Active portfolio management sits alongside this governance framework. Rather than maintaining static allocations, the portfolio is continuously assessed as capital is deployed, distributions are realised and new opportunities emerge.
This allows allocations to evolve as conditions change — reflecting shifts in relative value across asset classes, sectors and geographies, as well as changes in liquidity and income requirements.
This combination of governance and active management helps ensure that capital remains efficiently allocated, risks are actively managed, and the portfolio evolves in line with its long-term objectives.
This is simply illustrated by the way active portfolio management has improved capital efficiency over time – keeping capital allocated to the most attractive opportunities as conditions evolve can result in better investment outcomes.
Active portfolio management helps keep capital efficiently deployed
Source: Schroders Capital. 1Return assumptions: Cash 2%, PE 17.5%, Real Estate 14%, and Infrastructure 14%. Portfolio weights for the 5% cash portfolio are Cash 5%, PE 55%, Real Estate 20%, and Infrastructure 20%; for the 20% cash portfolio they are Cash 20%, PE 45%, Real Estate 15%, and Infrastructure 20%. For illustrative purposes only, outcomes are not guaranteed.
An impact-focused multi-private markets strategy in practice
Schroders Capital Solutions’ climate-focused multi-private markets strategy provides a useful illustration of how this framework can be implemented in practice.
The strategy is constructed around clearly defined outcomes: combining capital growth, income generation and clearly defined environmental and social objectives, supported by measurable outcomes where appropriate; rather than being built asset class by asset class.
In practice, this results in a diversified portfolio spanning private equity, infrastructure, real estate and selective liquid exposures. Each component plays a distinct role: private equity as a driver of capital growth, real assets providing income and inflation sensitivity, and liquid allocations supporting pacing and liquidity management.

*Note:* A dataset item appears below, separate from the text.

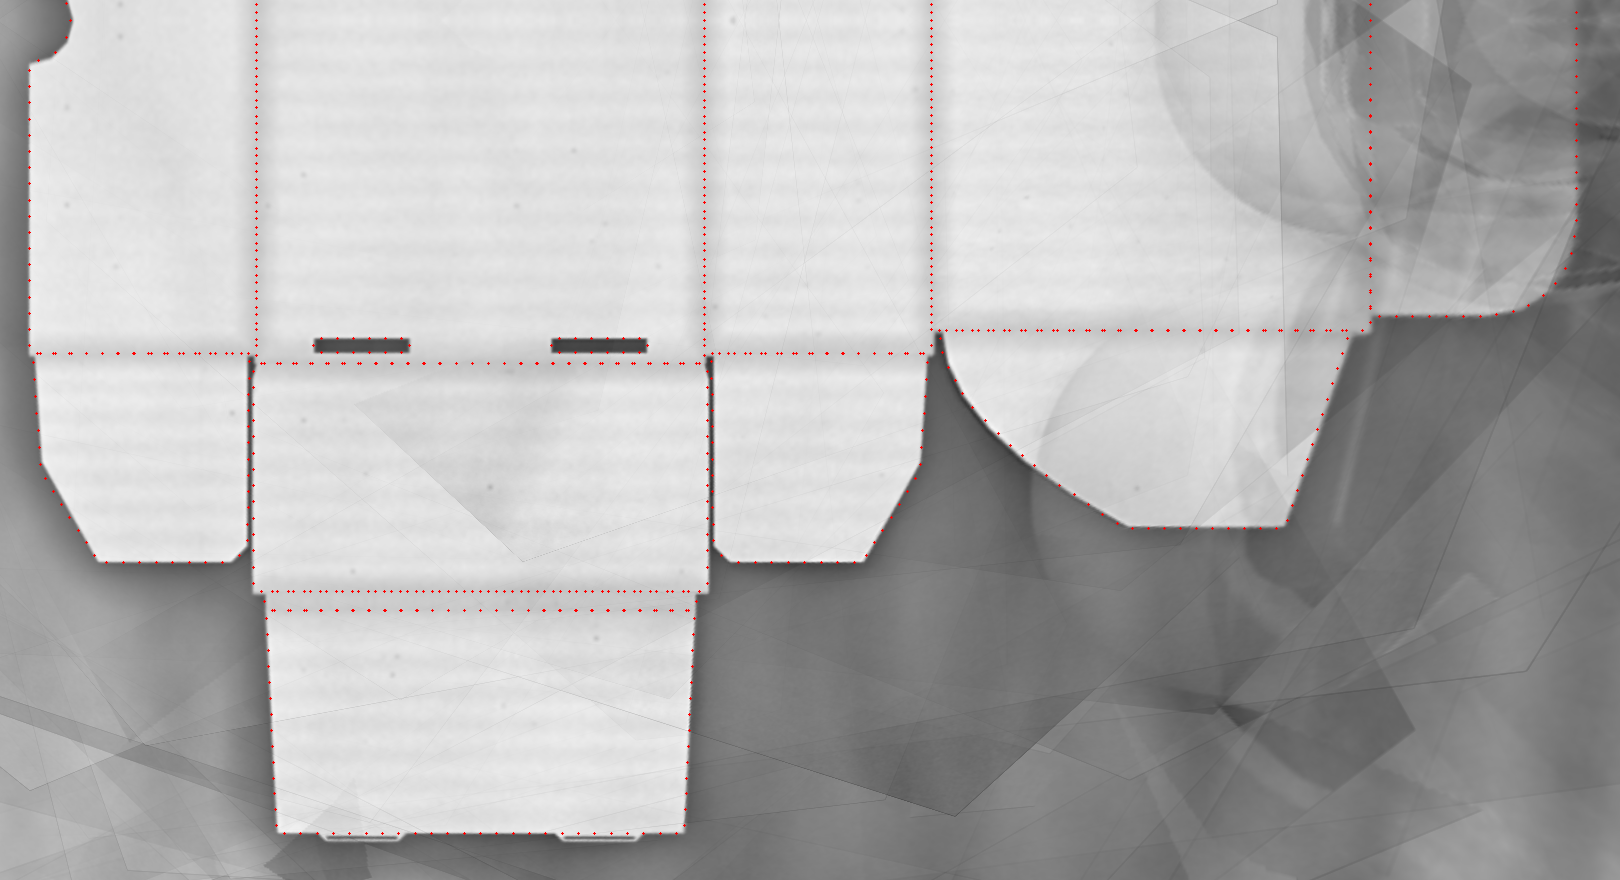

Rather than applying sustainability as a screen after portfolio construction, impact considerations are embedded at the outset. Investments are selected based on their ability to contribute to environmental and social outcomes, alongside their financial return potential.
In practice, this can include metrics such as avoided emissions or the number of beneficiaries supported through climate adaptation and social investments.
As the portfolio evolves, capital is deployed and reallocated across asset classes and implementation methods in response to changing market conditions. This allows the strategy to maintain diversification, manage liquidity and continue allocating capital to the most attractive opportunities.
The resulting portfolio provides exposure to a broad range of underlying investments – as illustrated through selected case studies below.
The underlying exposures illustrate how our multi-private markets approach is implemented in practice across asset classes:
- Private equity: exposure to sectors such as healthcare and home care provision, supporting long-term growth and social outcomes
- Infrastructure: investments in renewable energy, including onshore and offshore wind and solar, providing contracted cashflows and inflation linkage
- Climate adaptation: exposure to climate insurance solutions in emerging markets, supporting resilience to climate-related risks
- Real estate and social infrastructure: investments in town-centre regeneration, social infrastructure and affordable housing, contributing to social inclusion and community development
Together, these exposures illustrate how a multi-private markets strategy can be constructed to deliver both financial and impact outcomes in a single, integrated portfolio.